Vitamin A may suppress type 1 diabetes
protecting against the attack of insulin-producing beta cells,
according to an animal study by American scientists.
Type 1 juvenile diabetes occurs when the infiltration of activated T lymphocytes and monocytes into the islets of Langerhans of the pancreas causes the immune system to destroy insulin-producing beta cells.
It is estimated that type 1 diabetes affects 218,000 people develop type 1 diabetes worldwide annually, of whom about 40 per cent are children.

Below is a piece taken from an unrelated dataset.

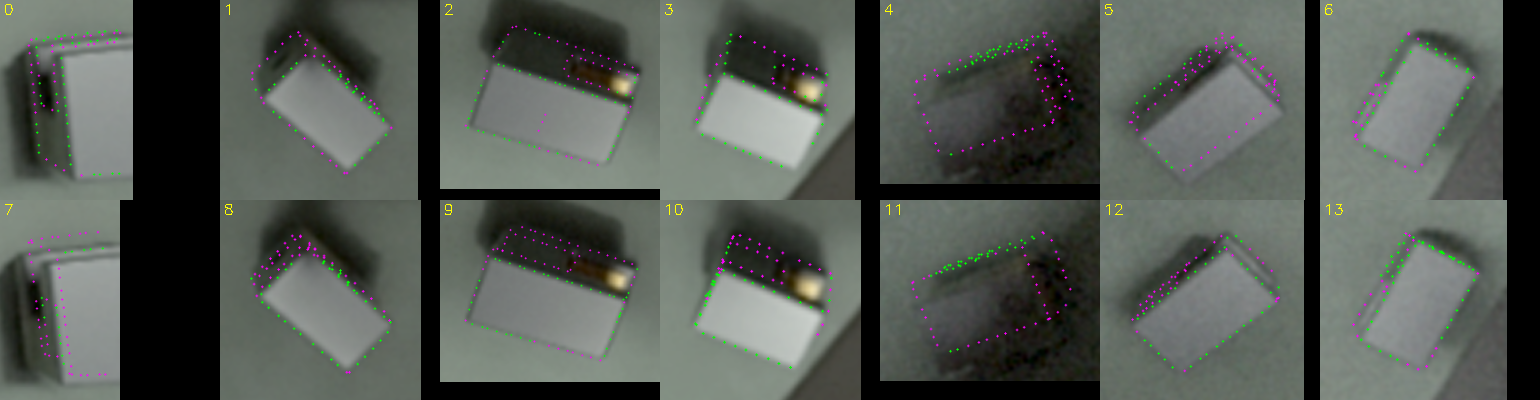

It has previously been found that vitamin A and antioxidants can regulate the immune system.
However, Charles Stephensen, a physiologist for the US Department of Agriculture's Agricultural Research Service (ARS), said that no one has shown the suppressive effect of vitamin A on type 1 diabetes.
His study, published in the Journal of Nutrition , investigated this effect in mice and found that vitamin A consumption resulted in lower levels of tumour necrosis factor-alpha (TNF-alpha), a protein that has been linked in other studies to type 1 diabetes.
"Because vitamin A deficiency can directly impair cytotoxic T cell responses, it is plausible that both vitamin A deficiency and excess can affect the development of diabetes via different effects on the beta cell-specific immune response," wrote the authors of the study.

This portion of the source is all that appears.